The Party Upstairs
Page 25
“Martin,” Neilson said, jostling the plastic bag, “where’s the door?”
“The sewage had backed up and there were at least six inches of wastewater,” Martin said. “The plumbers told me they’d try to fix it but they didn’t show up, so I called the fire department who came by and the fire department said what the hell, that all piss water in there? Said they’d like to pump it out but they weren’t allowed, and eventually the plumbing company sent Fred, the Jamaican guy, and he fixed it.”

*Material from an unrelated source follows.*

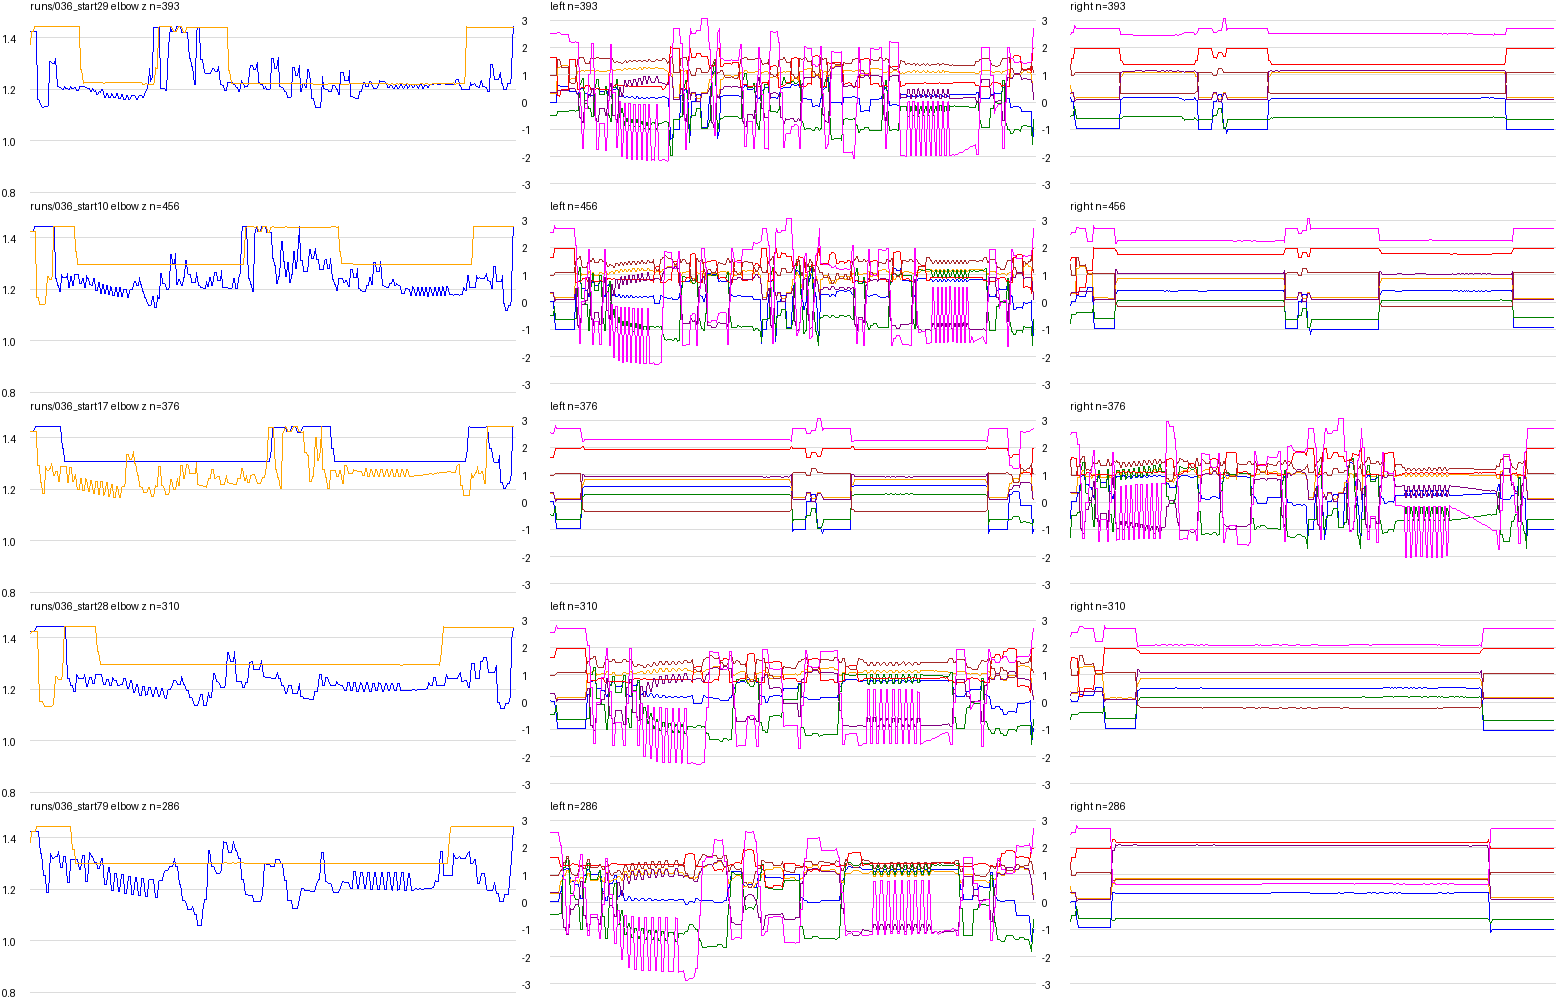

When Neilson tried to respond, Martin cleared his throat again and asked, loudly, if Neilson had noticed that big old rusty steel beam near the tank, and before Neilson could reply, Martin said, “That was the framework from the old days when they used coal to heat the building. The coal would get shoved down a chute into the tank room, a lot of ash you’d put on the hoist, and haul up onto the street, and the boiler itself, maybe you noticed this, but the boiler itself is connected to really big steam pipes, the steam pipes have been in the building since 1911 when it was a coal boiler, which builds a fire slow, they have really big pipes, and the pipes are really too big for this oil boiler that the building has now, but the coal boiler pipes are used anyway, and if they were constructing this building today, they’d put in much smaller pipes.”
“Martin—”
“Once a week,” Martin said, “I come in here to clean the oil burner filter, or sometimes more than once a week when the heat is going heavy. We use heavy oil, number four oil, tar, real thick. So thick that in the filter, you get chunks of tar. To scrape the filter clean, I use this chopstick I got ten years ago from China Fun. You remember China Fun? It’s boutique baby clothes now. That’s fine. China Fun’s food wasn’t great, gave me the runs once, bad lo mein. But right, so, oil and wood are interesting. For years I used a China Fun chopstick to scrape out the tar chunks. The chopstick has turned from white cheap wood into this beautiful dark and burnished pretty thing. From years of using it on the oil filter. I think the oil must be good for it, because otherwise you think it’d break. I’d show you the chopstick but it’s in my office. I keep it in a coffee can, with a brass brush and a little thing of WD-40.”
“Martin—”
“The filter itself is smaller than a coffee can. There’s a clamp on the top that you spin and a small round lid you unclamp and you reach in there, right, and there’s a little brass basket with a handle on it, you pull out the basket and let the oil drip back into the container and then you take it to the garbage can and clean it out. It’s pretty, too, the filter is, because brass is pretty. Everything else down there in the oil tank is black and dirty and then you take this filter, it’s all full of junk, but you clean it out and hold it up to the light to make sure the holes are clear, and it’s old, too, the filter, it’s the same one that we’ve always used, for decades, but when you hold it to the light after it’s cleaned, it’s really beautiful.”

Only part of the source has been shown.